Although I am of course not pressing this to a Division today, the fact that 10 noble Lords participated in this debate and have spoken with such experience and conviction, all being in favour of the principles underlying the amendment, means that surely the Minister now has some ammunition in the locker to take away and use to try and promote this case.

I am indebted to everyone who has spoken in the debate. My noble friend Lord Walton of Detchant said that the amendment could be strengthened and suggested two ways of doing that. I particularly liked what he said about the National Institute for Health Research and the role that it might play. I will certainly consult him in redrafting this amendment between now and Report.

My noble and learned friend Lady Butler-Sloss said that if we could do it for gambling, why on earth can we not do it for this? The noble Lord, Lord Pannick, reminded us, as did the noble Lord, Lord Empey, that many other precedents can be invoked in such circumstances. Perhaps the Minister could ask his officials to look at the whole battery of precedents when going away to persuade those who, somewhere in the system, are clearly opposed to us putting these powers into the Bill.

My noble friend Lord Wigley reminded us of the scale and number of people affected by this horrible disease. He recognised, as did others, that a variable approach might be the right one to adopt as we recast the amendment.

My noble friend Lord Kakkar said there had there had been no strategic approach. He is right. He reminded us about the role of the meso-bank, which, as he says, will have global significance. He also referred to the possibilities that genetic research produces, but said that research has to be kick-started. In other words, there has to be some kind of seed funding—in the absence of state funding. Of course, austerity will inevitably be one of the reasons given when the Minister goes back to the Treasury or elsewhere. Other people will have their own priorities and projects, which they say that the money should be spent on. Again, we need to provide the Minister with something that overcomes those objections. The approach adopted in this amendment of a levy is one way of doing that. My noble friend Lord Kakkar also reminded us about something that I had not thought about previously: the importance of research into appropriate palliative medicines and palliative care, and the way in which we care for people during the last months of their lives. That was an important point for us to consider.

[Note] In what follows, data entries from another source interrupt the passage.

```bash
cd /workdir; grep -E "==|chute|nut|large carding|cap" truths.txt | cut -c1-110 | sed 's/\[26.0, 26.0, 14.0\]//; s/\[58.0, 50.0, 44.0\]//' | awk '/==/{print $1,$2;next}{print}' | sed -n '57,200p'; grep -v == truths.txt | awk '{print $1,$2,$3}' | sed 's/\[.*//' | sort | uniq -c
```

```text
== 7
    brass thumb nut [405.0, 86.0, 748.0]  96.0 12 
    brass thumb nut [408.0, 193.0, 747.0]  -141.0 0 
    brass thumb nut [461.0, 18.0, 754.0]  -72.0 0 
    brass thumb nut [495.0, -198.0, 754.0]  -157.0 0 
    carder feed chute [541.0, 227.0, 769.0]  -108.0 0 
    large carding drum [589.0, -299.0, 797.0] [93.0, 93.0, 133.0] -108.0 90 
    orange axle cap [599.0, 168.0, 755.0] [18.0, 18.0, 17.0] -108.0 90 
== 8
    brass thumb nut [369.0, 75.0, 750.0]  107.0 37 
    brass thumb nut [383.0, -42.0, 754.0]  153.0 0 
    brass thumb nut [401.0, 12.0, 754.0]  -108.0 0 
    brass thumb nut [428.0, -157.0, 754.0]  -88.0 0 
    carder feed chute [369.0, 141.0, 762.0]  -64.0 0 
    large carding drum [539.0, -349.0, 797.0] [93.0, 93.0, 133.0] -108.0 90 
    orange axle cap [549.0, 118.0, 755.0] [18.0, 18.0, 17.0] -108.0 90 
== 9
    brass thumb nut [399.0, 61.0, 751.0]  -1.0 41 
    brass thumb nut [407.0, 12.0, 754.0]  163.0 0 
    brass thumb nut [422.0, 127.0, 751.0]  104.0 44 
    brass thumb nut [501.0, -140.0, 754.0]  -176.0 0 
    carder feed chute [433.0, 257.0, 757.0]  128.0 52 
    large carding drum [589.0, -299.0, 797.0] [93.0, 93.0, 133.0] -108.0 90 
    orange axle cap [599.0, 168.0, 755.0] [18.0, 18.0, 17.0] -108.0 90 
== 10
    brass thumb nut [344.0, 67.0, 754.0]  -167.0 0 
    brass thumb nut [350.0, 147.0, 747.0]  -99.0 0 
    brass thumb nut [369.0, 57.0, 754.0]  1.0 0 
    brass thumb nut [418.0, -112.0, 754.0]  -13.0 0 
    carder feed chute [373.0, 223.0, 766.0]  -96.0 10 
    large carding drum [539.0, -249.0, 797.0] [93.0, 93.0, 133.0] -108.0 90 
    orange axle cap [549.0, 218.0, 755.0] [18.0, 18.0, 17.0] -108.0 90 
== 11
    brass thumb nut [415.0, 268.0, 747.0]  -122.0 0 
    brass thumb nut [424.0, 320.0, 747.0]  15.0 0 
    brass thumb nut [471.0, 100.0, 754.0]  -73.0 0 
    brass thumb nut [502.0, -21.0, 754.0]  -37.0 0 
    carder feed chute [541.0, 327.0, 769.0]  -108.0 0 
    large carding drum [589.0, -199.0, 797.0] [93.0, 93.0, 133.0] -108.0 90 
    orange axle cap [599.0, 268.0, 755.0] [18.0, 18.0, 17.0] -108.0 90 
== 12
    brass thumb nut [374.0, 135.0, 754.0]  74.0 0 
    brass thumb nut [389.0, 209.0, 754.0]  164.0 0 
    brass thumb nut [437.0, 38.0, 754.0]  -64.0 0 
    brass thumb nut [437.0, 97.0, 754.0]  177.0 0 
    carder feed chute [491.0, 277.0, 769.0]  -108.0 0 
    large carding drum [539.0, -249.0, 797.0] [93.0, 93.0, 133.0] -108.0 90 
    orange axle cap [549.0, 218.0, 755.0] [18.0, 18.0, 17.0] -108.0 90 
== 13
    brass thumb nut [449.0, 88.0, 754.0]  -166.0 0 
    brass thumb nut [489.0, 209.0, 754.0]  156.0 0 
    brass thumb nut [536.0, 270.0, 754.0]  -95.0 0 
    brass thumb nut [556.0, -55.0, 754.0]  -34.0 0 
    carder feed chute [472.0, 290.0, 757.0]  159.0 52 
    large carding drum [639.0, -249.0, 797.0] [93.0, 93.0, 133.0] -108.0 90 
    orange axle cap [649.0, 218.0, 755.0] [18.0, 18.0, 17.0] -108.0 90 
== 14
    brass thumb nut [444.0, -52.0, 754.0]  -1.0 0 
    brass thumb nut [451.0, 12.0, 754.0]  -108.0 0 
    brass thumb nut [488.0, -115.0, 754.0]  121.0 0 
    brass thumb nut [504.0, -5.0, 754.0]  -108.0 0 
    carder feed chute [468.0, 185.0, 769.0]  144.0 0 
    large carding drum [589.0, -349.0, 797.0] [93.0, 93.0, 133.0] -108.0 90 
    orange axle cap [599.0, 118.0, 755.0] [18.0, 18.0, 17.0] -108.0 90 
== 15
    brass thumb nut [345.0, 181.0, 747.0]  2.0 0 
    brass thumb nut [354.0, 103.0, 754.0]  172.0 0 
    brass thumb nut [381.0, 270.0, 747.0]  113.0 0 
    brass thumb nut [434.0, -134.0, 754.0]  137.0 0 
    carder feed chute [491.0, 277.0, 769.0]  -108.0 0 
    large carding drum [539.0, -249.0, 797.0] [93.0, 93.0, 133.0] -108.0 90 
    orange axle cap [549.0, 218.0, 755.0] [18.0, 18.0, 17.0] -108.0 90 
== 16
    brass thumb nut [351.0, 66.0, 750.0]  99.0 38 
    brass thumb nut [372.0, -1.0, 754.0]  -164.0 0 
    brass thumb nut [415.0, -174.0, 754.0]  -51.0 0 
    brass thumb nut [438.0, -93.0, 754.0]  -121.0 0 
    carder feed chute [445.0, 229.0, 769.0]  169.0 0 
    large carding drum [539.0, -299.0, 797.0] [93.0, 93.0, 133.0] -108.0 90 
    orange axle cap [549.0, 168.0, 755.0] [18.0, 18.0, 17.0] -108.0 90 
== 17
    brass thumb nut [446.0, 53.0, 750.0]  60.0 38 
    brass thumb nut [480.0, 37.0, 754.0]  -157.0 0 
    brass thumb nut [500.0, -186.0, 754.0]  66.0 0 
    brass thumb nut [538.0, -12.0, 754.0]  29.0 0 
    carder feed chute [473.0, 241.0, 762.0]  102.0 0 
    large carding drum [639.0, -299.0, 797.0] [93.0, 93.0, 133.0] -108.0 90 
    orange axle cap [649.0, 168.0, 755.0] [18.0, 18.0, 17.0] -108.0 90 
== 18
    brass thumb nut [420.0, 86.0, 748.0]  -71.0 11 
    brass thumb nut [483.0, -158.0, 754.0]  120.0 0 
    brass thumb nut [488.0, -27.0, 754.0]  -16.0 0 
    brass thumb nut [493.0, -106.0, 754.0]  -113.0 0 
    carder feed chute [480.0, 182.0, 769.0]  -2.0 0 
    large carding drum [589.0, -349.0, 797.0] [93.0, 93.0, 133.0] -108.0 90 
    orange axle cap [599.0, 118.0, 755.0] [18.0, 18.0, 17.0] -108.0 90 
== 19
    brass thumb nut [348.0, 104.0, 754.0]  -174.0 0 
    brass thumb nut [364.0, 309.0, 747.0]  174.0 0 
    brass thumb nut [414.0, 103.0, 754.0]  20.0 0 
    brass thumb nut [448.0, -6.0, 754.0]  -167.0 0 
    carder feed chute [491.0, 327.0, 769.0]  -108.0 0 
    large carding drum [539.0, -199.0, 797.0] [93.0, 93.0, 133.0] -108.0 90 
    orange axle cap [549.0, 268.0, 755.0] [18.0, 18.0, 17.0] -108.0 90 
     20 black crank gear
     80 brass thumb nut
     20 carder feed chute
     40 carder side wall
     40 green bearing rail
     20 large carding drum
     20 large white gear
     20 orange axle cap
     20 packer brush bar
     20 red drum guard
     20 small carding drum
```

The noble Lord, Lord McKenzie, reminded us of the stark numbers, and the noble Lord, Lord Howarth, who, along with others, signed a letter sent to the Times, told us about the importance of leverage and asked why a greater volume of resources was not made available for research. I was prompted to think about this issue by two Questions asked in another place by a Member of Parliament, Mr Bob Blackman. I was surprised when I saw on one of his Questions just three dotted lines where figures should have been, detailing the resources available for research into mesothelioma. When he tabled a further Question, the column simply showed three sets of zeros. I was absolutely staggered that that could be the case, given that 56,000 British people will die of this disease before it is over.

My noble friend Lady Masham said that research means hope, and she is absolutely right about that. Without research, we can offer no hope. My noble friend Lord Pannick said that there is nothing novel about this approach and that it would be quite fanciful to suggest that the Human Rights Act could in some way be invoked. That Act ought to be invoked against the state authorities in this country for not having done something about this problem for so long.

My noble friend Lord Avebury was very generous in his remarks, but in fact I am just an apprentice compared to my noble friend. He and I have been friends for a very long time. He published a pamphlet on the subject of mesothelioma in the 1970s and has campaigned on this issue throughout the whole of his parliamentary life. I stand in awe of him on this and many other matters.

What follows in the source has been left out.